The study was conducted in four rural districts and included 32 villages categorized as low or high resistance areas in Plateau Department, south-western Benin. Larvae collection was conducted to measure vector susceptibility to deltamethrin and knockdown resistance (kdr) frequency. In each resistance area, around 500 children were selected to measure the prevalence of malaria infection as well as the prevalence of anaemia associated with the use of LLINs.

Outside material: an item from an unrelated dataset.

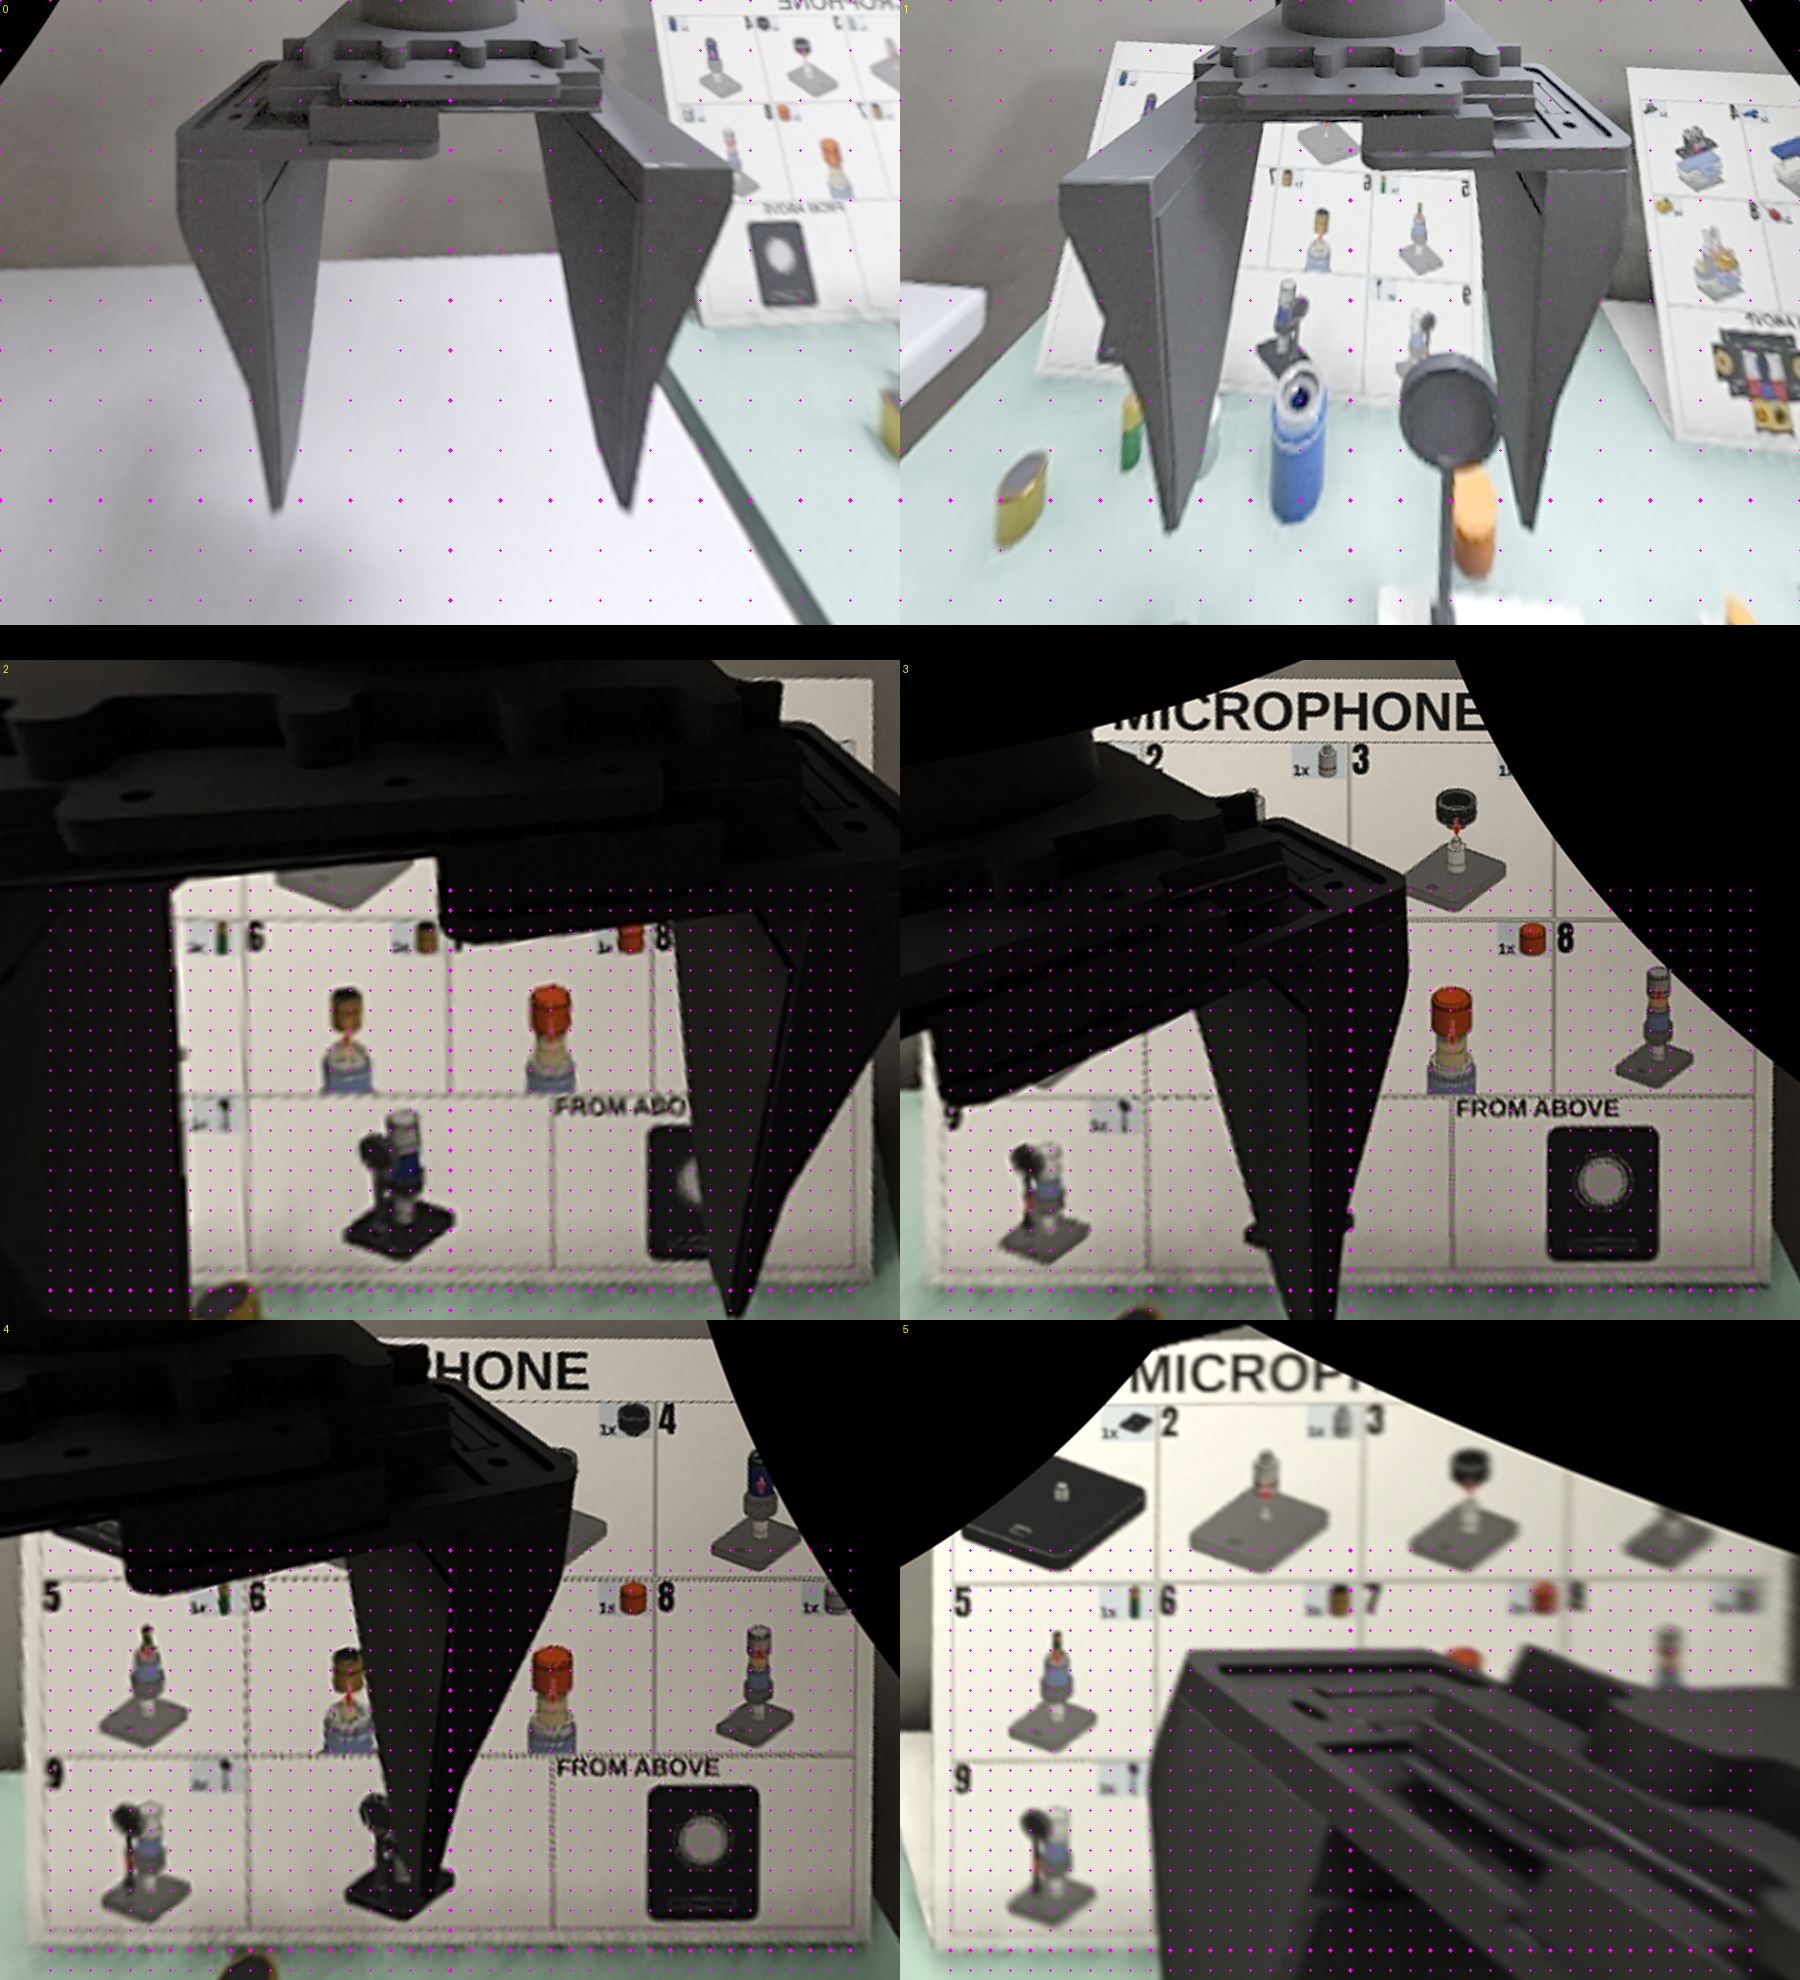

Observed mortalities of Anopheles gambiae s.s population exposed to deltamethrin ranged from 19 to 96%. Knockdown resistance frequency was between 38 and 84%. The prevalence of malaria infection in children under five years was 22.4% (19.9-25.1). This prevalence was 17.3% (14.2-20.9) in areas of high resistance and 27.1% (23.5-31.1) in areas of low resistance (p = 0.04). Eight on ten children that were aged six - 30 months against seven on ten of those aged 31–59 months were anaemic. The anaemia observed in the six to 30-month old children was significantly higher than in the 31–59 month old children (p = 0.00) but no difference associated with resistance areas was observed (p = 0.35). The net use rate was 71%. The risk of having malaria was significantly reduced (p < 0.05) with LLIN use in both low and high resistance areas. The preventive effect of LLINs in high resistance areas was 60% (95% CI: 40–70), and was significantly higher than that observed in low resistance areas (p < 0.05).
The results of this study showed that the resistance of malaria vectors seems to date not have affected the impact of LLINs and the use of LLINs was highly associated with reduced malaria prevalence irrespective of resistance.